If Government gets services, policies and legislation right for one-parent families, then they will be right for all families in Ireland.
We’re calling on government to:
Invest in out-of-court supports: Not only would this address lengthy court waiting times, but it would also provide best outcomes for children. Families need support, parenting courses, mediation and counselling to avoid adversarial, traumatic court cases. This should include funding for specialised services that support families experiencing high levels of conflict or domestic violence, such as One Family’s Separating Well for Children service, and therapeutic services for children.
Target Child Poverty: Most poor children in Ireland live in one-parent families and lone parents experience high levels of in-work poverty. If the government wants to reduce child poverty, they can do this by targeting one-parent families. An efficient way of doing this is by increasing the amount of income excluded for lone parents who receive One Parent Family Payment or Jobseekers Transitional Payment to €222.75 per week; the equivalent of 16 working hours at National Minimum Wage.
Stop Family Homelessness: Government cannot accept monthly increases in child and family homelessness as normal. They need to immediately fund homelessness prevention, including the tenant-in-situ scheme, and increase housing assistance payments in line with local market rents. These payments were last increased in 2022 and the gap between the payment and rent that parents are forced to bridge is fuelling poverty, deprivation and increasing family homelessness.
Improve Access to Education: Move from a “work-activation” government approach to lone parents on social welfare to an evidence-based “education-first” one. This would address high levels of in-work poverty and create long-term savings for government, along with financial security for families.
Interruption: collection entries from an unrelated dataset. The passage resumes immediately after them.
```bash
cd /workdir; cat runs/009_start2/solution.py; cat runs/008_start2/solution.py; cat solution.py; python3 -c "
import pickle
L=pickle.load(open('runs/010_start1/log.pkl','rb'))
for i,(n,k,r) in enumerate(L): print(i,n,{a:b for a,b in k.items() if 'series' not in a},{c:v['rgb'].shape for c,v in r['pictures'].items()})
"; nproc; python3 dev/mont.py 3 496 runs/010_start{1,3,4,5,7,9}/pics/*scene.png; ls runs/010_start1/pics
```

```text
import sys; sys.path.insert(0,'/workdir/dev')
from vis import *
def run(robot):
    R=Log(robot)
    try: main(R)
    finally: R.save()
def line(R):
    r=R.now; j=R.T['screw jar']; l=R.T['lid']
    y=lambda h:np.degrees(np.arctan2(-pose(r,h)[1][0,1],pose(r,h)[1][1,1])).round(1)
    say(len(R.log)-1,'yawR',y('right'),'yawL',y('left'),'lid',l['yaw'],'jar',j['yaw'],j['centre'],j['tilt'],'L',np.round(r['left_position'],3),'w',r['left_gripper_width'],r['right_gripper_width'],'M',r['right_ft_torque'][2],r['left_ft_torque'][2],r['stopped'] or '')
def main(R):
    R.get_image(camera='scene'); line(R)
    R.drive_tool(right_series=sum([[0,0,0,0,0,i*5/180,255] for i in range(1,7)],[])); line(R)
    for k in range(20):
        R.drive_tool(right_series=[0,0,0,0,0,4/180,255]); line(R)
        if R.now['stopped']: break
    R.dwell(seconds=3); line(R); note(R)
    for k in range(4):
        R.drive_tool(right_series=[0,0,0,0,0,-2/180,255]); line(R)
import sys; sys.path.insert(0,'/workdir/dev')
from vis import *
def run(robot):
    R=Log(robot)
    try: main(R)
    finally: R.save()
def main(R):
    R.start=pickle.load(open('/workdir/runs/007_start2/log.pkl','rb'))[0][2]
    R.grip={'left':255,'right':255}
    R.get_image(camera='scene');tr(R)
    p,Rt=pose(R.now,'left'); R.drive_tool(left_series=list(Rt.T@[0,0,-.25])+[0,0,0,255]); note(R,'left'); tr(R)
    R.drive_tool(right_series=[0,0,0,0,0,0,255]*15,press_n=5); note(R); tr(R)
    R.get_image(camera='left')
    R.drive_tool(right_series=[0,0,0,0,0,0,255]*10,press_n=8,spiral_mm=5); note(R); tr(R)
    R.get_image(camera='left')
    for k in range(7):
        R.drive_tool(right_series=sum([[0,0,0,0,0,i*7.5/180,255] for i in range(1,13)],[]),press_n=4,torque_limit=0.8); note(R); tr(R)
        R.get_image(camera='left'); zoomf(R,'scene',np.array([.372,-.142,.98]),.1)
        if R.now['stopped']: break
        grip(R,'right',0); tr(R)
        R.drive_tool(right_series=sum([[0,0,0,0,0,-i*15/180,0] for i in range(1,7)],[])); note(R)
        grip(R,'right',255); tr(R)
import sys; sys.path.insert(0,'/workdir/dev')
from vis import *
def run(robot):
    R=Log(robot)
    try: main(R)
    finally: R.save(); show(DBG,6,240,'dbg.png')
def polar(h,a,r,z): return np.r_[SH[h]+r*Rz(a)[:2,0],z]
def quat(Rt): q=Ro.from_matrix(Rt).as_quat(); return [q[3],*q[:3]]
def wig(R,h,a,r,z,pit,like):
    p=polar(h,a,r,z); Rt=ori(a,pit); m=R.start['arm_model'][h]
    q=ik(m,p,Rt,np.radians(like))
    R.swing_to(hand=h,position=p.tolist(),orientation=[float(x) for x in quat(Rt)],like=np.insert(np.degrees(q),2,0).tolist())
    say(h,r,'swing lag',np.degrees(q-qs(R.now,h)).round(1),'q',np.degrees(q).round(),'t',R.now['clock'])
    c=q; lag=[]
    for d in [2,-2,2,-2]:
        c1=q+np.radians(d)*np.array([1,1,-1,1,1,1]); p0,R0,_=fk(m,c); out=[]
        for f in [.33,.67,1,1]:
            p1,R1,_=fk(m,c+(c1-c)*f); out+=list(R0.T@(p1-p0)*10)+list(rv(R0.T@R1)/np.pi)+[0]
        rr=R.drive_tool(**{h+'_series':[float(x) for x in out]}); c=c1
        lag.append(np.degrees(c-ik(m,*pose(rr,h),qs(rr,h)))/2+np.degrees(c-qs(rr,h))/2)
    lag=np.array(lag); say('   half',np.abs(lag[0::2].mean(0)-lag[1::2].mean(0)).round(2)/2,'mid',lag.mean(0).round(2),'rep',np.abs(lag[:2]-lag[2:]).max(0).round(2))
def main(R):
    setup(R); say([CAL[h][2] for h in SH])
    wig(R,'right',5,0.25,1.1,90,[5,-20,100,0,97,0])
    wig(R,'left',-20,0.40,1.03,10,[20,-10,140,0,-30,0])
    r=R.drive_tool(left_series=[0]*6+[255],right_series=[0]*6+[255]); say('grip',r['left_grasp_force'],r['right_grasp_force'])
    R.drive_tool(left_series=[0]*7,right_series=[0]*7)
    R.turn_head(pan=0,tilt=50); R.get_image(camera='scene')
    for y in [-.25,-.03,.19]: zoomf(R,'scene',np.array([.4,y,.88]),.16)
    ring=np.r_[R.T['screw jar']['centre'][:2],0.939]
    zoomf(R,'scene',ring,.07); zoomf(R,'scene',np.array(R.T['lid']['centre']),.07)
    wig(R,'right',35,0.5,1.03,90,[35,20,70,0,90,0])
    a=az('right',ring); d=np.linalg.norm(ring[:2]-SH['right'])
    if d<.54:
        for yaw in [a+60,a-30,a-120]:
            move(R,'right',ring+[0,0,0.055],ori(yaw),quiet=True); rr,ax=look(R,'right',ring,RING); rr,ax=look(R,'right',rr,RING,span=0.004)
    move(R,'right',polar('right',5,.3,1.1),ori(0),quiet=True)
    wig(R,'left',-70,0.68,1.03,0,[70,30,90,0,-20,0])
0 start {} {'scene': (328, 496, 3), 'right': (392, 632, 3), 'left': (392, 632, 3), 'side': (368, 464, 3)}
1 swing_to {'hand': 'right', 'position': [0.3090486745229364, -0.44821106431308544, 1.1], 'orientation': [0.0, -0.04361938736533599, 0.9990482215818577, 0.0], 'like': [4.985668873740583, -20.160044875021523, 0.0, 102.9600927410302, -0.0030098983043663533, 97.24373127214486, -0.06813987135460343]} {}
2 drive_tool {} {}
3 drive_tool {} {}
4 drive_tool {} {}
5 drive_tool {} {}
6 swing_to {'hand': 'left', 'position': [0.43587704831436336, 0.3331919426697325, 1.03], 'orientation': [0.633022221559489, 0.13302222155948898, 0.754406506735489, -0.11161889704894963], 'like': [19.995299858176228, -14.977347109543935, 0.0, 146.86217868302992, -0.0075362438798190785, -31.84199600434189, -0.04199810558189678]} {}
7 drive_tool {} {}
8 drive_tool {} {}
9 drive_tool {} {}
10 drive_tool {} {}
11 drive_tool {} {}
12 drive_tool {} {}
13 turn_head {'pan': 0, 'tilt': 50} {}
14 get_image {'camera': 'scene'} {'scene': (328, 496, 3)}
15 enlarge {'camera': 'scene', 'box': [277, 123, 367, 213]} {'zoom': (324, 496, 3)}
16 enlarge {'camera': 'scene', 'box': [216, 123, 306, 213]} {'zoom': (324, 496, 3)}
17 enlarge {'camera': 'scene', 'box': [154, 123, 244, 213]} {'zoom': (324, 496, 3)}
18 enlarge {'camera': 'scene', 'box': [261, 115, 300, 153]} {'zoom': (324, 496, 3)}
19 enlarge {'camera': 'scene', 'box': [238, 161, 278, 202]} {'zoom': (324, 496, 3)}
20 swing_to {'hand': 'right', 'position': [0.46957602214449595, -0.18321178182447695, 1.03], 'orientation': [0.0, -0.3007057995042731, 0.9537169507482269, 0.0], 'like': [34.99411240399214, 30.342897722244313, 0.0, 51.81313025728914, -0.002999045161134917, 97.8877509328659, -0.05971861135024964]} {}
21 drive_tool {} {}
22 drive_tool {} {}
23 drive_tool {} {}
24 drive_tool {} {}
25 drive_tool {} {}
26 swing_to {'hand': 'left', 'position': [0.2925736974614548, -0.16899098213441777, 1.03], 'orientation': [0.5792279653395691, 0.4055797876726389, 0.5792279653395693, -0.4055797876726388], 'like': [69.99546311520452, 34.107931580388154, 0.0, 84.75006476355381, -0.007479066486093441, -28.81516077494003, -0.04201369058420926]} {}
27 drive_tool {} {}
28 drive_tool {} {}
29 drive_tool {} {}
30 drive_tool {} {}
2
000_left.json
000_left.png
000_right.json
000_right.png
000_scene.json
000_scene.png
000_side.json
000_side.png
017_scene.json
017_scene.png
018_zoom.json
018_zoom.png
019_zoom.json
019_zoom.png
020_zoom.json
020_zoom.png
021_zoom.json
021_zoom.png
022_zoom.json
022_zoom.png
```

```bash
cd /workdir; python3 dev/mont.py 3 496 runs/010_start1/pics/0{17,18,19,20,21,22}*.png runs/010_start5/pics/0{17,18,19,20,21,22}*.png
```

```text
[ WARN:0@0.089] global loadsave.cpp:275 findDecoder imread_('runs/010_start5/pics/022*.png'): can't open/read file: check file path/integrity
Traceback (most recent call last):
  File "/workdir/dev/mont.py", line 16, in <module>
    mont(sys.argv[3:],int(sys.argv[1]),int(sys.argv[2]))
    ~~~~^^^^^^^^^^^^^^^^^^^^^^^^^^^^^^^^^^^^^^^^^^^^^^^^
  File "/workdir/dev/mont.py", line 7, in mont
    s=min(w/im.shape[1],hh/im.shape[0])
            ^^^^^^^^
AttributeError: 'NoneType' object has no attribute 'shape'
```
Karen Kiernan, CEO of One Family said:
“We have achieved huge, positive changes for one-parent families in Ireland since our organisation was founded 54 years ago and that is to be welcomed and acknowledged. But we’ve moved from putting lone parents in institutions to placing them in systems which harm them. This includes a family law system which doesn’t deliver a child-centred approach, a housing crisis which has created epidemic levels of family homelessness in one-parent families and a “work-activation” approach to lone parents and employment, which fuels high levels of in-work poverty.
Throughout 2026, our #GetItRight campaign will highlight these issues and our solutions to solving them. These are fixable issues, but we need action from our government and commitment to positive change. We look forward to political engagement on these critical issues for one-parent families.”
You can watch the campaign video on One Family’s website now.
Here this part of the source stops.